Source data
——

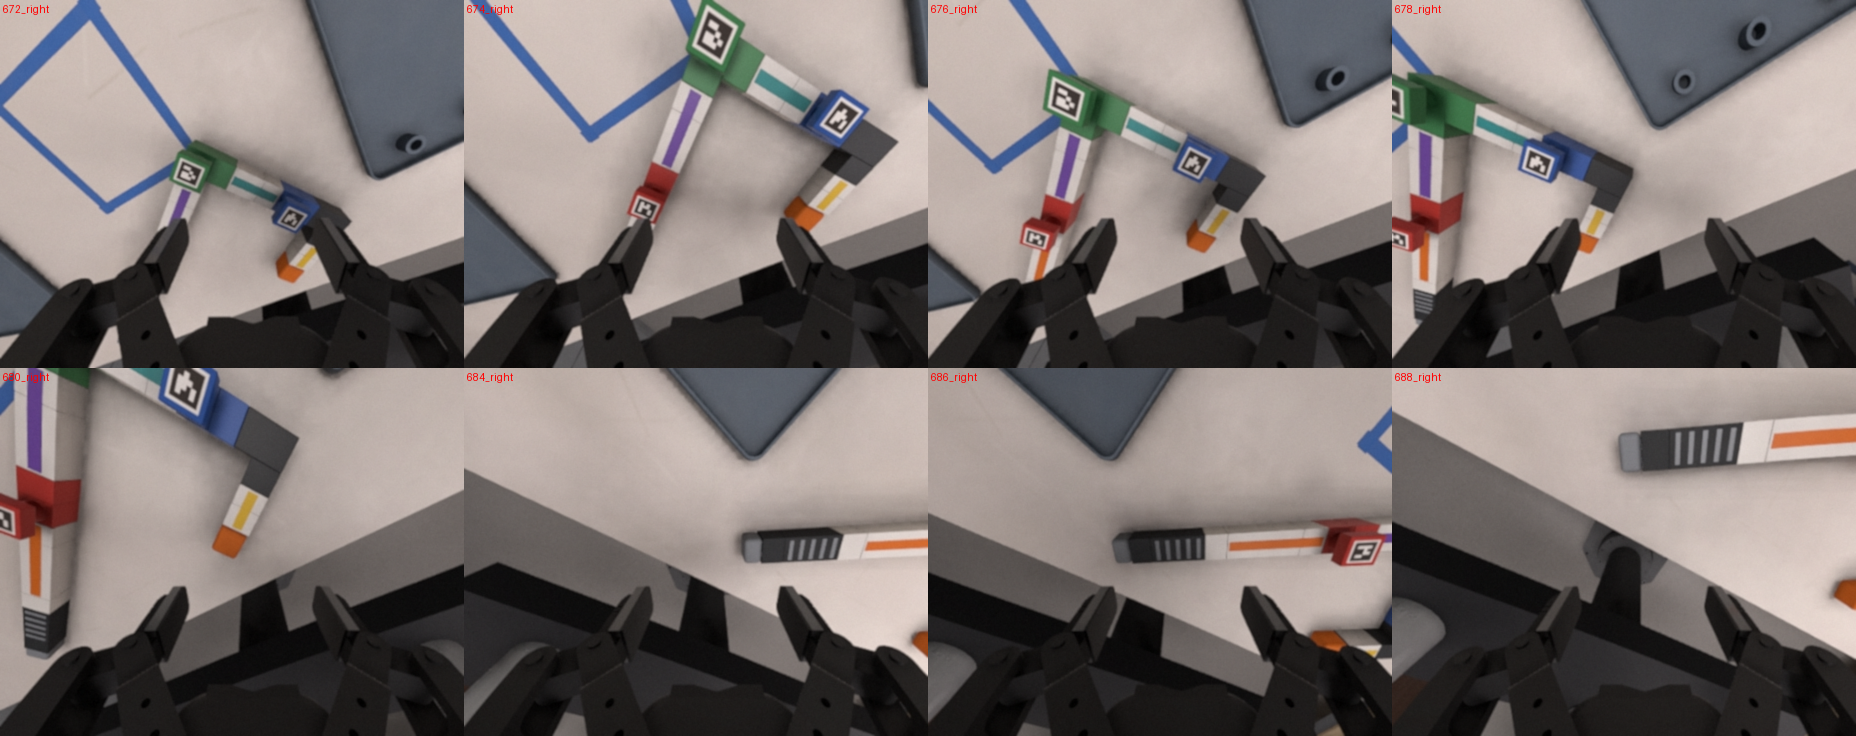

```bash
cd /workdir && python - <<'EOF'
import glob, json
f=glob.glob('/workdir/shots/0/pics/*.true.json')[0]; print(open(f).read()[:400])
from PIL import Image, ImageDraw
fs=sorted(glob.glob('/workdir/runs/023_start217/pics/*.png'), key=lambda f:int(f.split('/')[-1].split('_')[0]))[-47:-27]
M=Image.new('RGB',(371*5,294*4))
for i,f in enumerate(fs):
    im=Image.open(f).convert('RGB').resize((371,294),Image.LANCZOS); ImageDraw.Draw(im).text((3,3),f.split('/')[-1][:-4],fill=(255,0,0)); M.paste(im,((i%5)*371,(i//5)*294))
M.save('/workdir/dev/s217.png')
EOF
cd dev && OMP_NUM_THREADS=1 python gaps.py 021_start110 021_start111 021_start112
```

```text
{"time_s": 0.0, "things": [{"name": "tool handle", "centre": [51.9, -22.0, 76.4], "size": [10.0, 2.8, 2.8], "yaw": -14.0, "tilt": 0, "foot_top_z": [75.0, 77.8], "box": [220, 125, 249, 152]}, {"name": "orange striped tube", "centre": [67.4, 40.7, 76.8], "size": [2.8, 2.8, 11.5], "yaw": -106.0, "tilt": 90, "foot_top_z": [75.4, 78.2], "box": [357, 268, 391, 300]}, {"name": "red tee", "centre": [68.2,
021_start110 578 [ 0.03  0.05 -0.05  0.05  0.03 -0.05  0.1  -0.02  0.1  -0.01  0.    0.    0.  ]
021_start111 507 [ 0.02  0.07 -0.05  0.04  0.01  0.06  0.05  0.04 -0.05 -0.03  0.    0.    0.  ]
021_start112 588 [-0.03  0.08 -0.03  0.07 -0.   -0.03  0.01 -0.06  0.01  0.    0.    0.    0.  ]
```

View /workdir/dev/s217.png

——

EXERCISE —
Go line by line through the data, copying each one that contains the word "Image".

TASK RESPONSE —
from PIL import Image, ImageDraw
M=Image.new('RGB',(371*5,294*4))
    im=Image.open(f).convert('RGB').resize((371,294),Image.LANCZOS); ImageDraw.Draw(im).text((3,3),f.split('/')[-1][:-4],fill=(255,0,0)); M.paste(im,((i%5)*371,(i//5)*294))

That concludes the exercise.